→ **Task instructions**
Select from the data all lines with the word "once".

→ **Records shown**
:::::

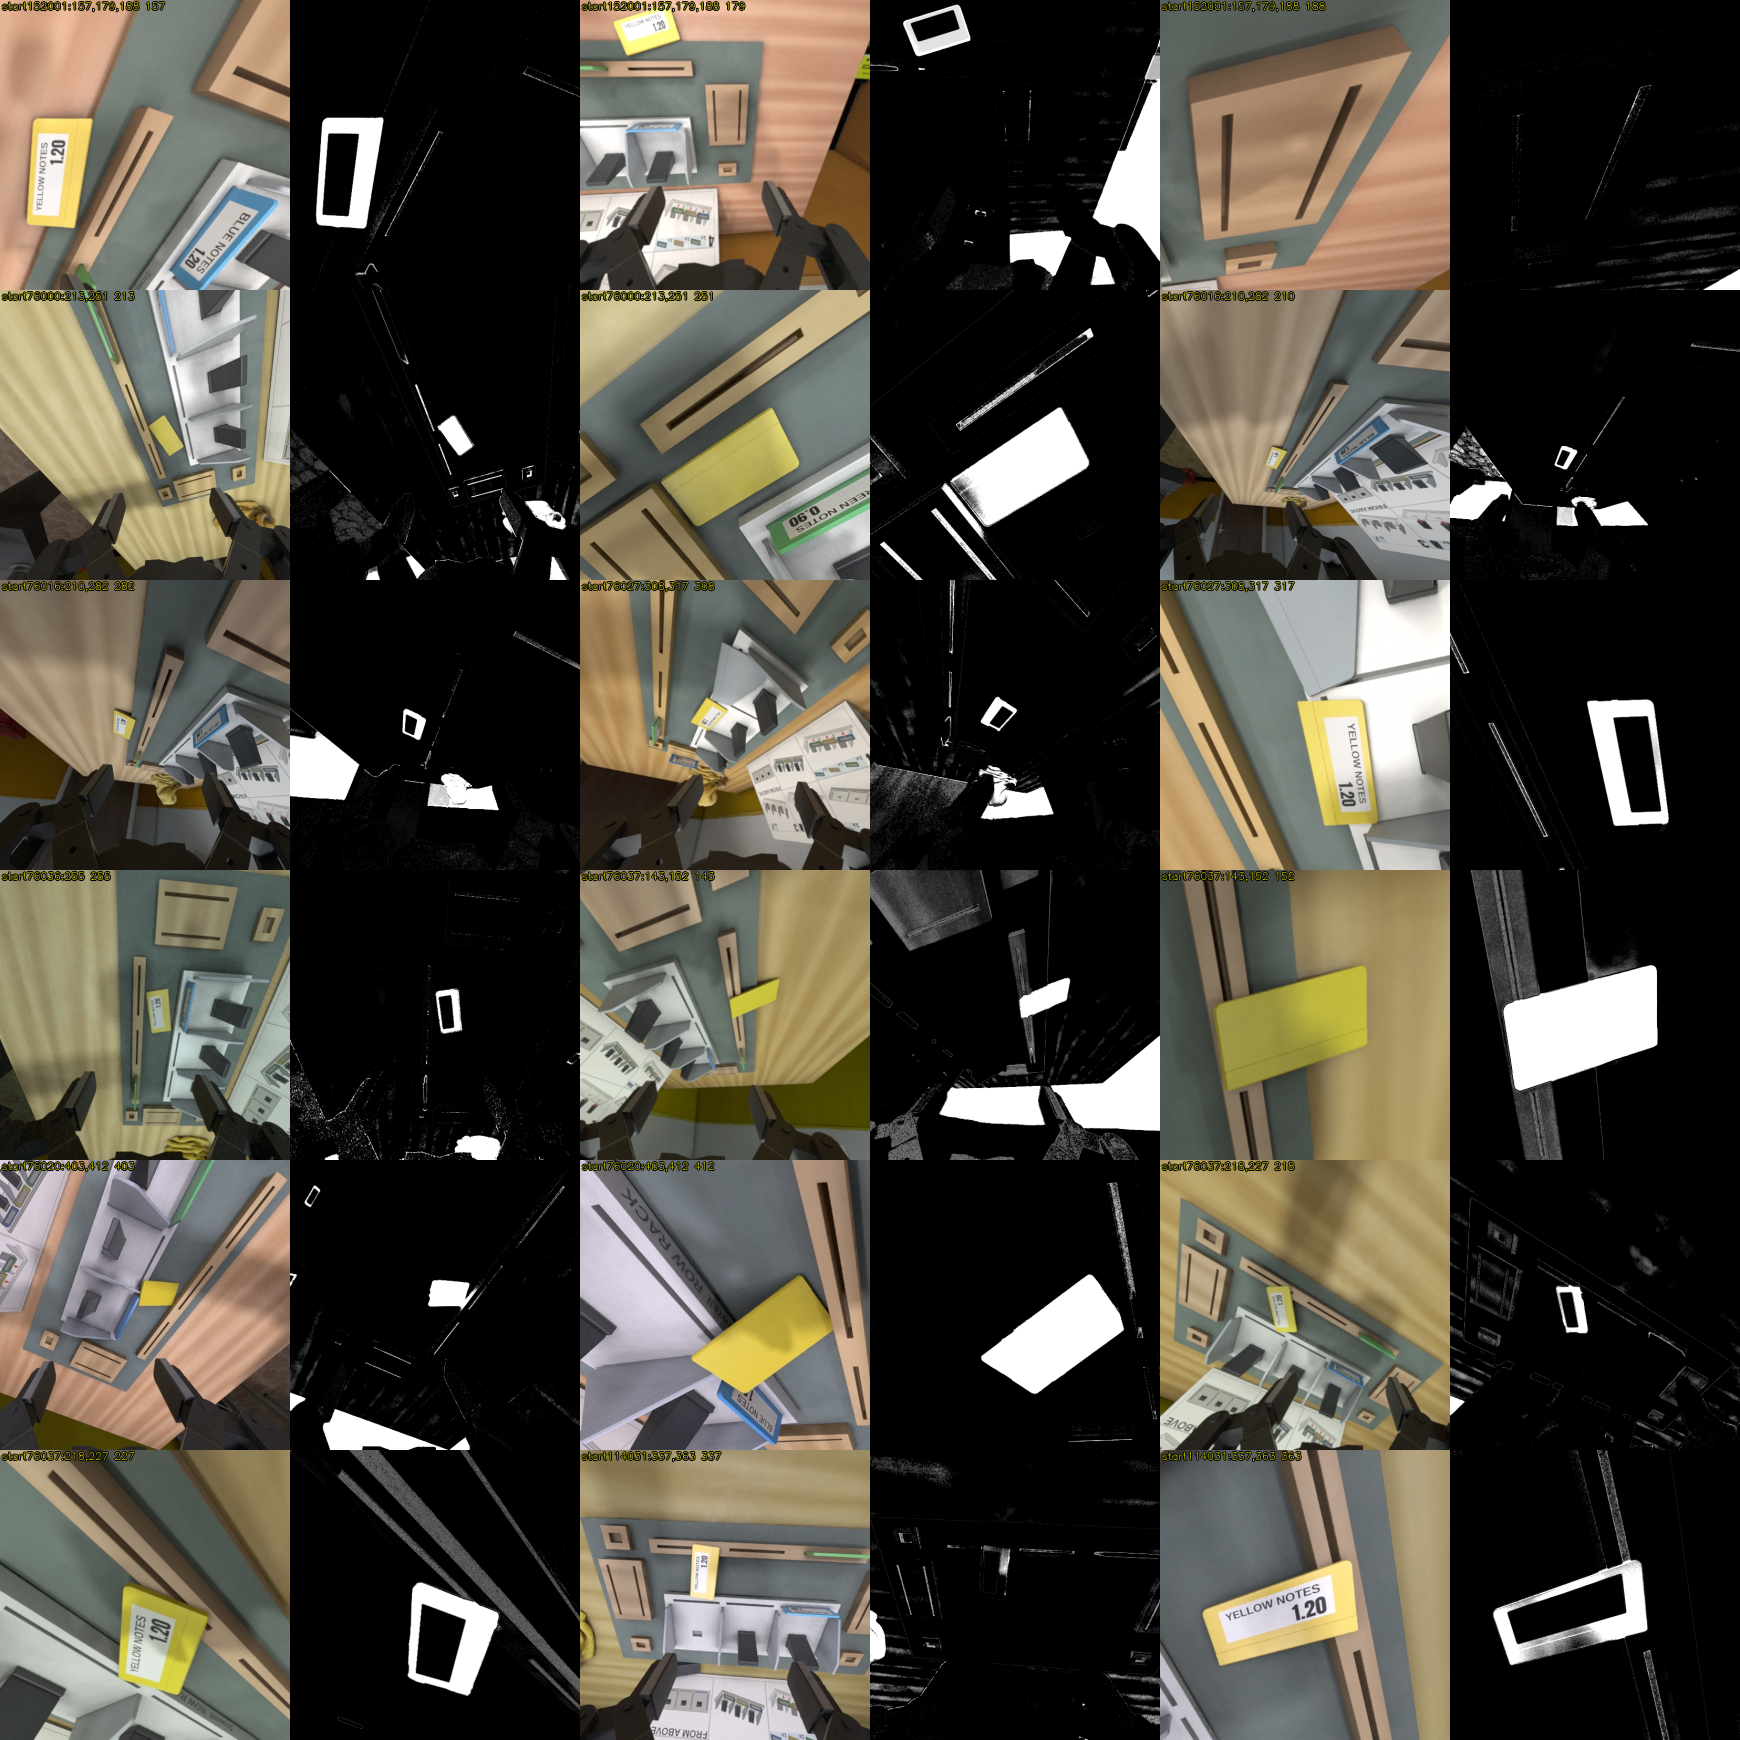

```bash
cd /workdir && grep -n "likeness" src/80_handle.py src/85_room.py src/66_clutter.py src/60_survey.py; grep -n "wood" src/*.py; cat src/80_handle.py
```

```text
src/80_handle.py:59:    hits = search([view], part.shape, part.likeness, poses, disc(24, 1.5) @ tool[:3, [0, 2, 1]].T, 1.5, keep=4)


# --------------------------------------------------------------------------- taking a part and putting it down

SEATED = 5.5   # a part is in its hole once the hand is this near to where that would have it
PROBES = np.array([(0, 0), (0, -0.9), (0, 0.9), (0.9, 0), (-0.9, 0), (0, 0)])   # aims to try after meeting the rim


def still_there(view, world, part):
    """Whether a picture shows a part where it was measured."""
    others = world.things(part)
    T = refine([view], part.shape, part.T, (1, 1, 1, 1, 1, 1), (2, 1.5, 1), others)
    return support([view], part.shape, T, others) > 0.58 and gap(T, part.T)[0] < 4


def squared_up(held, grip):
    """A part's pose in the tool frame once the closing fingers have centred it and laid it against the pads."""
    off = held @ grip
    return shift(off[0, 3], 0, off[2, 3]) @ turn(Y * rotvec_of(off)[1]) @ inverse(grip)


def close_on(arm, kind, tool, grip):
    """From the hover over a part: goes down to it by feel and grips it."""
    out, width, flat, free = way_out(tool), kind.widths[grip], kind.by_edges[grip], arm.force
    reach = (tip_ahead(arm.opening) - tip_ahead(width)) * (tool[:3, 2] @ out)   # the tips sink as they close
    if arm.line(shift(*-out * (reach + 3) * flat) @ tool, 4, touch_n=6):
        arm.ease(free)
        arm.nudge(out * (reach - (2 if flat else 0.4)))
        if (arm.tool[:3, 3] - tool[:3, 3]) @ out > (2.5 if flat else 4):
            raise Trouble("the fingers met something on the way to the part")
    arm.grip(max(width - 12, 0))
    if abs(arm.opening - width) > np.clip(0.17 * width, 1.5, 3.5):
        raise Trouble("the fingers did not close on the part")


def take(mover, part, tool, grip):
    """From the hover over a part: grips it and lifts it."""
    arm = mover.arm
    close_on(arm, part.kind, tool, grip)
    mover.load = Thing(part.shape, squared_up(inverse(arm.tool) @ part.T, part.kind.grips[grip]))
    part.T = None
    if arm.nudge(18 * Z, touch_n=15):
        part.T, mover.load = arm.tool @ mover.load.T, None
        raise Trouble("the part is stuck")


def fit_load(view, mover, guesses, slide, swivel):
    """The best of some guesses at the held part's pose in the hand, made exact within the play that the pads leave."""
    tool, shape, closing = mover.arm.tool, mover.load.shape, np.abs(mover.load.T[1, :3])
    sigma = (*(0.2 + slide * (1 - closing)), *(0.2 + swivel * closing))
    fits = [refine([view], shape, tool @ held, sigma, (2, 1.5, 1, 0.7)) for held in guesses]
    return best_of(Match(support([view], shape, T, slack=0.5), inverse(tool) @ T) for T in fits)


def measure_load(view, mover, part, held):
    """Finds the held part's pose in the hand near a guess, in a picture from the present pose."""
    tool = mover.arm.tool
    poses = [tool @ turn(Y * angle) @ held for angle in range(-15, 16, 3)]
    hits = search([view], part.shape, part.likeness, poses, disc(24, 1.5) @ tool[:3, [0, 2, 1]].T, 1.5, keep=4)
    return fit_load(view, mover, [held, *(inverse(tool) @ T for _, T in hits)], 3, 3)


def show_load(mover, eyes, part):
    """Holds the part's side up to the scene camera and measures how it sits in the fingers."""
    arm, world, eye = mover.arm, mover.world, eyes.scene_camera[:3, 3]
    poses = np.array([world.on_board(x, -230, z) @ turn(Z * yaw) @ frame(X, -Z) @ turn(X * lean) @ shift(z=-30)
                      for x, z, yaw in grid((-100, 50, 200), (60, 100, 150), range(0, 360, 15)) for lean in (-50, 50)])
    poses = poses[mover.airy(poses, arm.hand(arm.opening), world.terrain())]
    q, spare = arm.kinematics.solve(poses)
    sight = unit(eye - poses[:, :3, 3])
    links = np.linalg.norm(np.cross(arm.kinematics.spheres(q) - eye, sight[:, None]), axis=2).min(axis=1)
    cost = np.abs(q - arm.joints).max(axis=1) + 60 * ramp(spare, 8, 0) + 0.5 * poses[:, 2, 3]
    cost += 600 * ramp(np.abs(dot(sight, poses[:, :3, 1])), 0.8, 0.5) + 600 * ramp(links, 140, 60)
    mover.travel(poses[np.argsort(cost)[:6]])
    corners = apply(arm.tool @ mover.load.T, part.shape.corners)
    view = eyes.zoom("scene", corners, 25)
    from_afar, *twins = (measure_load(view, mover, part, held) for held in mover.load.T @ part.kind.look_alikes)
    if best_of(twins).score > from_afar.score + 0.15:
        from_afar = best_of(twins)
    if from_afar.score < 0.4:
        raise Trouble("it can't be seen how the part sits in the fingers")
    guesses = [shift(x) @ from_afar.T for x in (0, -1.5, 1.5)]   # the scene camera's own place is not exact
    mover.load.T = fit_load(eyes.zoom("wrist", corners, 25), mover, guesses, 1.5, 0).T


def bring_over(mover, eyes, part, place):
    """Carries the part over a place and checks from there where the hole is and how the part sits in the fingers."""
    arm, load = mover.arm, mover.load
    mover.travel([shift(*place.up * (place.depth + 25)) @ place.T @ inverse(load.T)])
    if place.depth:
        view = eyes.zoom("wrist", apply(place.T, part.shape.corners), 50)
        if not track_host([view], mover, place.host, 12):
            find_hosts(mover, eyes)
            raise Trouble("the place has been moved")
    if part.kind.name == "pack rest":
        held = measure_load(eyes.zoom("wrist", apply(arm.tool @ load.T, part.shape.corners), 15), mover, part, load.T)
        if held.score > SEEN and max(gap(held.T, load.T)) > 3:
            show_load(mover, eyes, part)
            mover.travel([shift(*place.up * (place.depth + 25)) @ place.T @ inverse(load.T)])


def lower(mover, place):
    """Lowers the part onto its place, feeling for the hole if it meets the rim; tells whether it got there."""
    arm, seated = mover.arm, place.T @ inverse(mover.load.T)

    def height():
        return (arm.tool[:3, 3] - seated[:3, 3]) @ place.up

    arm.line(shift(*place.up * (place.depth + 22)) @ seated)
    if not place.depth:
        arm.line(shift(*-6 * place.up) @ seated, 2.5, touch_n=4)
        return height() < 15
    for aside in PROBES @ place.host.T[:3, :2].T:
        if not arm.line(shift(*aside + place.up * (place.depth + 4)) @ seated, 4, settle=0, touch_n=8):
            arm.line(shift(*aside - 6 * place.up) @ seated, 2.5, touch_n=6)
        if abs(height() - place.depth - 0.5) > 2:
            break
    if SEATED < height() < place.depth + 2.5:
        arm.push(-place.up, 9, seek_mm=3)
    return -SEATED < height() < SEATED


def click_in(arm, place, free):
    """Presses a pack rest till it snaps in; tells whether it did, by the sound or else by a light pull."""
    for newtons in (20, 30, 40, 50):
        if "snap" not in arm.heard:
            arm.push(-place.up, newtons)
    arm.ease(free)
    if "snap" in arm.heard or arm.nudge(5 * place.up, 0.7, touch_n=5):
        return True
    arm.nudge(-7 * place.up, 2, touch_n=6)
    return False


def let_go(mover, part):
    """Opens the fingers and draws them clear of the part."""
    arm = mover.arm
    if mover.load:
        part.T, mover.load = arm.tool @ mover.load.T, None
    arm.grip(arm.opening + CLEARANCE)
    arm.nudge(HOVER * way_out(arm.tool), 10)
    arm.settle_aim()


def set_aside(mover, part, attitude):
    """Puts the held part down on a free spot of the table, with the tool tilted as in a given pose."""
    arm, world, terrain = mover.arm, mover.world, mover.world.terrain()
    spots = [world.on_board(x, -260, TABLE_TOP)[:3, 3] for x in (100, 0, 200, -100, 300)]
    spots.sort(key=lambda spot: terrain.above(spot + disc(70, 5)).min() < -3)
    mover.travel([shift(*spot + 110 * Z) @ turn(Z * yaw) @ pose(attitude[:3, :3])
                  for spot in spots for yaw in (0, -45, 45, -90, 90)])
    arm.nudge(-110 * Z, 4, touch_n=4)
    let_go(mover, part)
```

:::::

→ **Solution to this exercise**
SEATED = 5.5   # a part is in its hole once the hand is this near to where that would have it
    """A part's pose in the tool frame once the closing fingers have centred it and laid it against the pads."""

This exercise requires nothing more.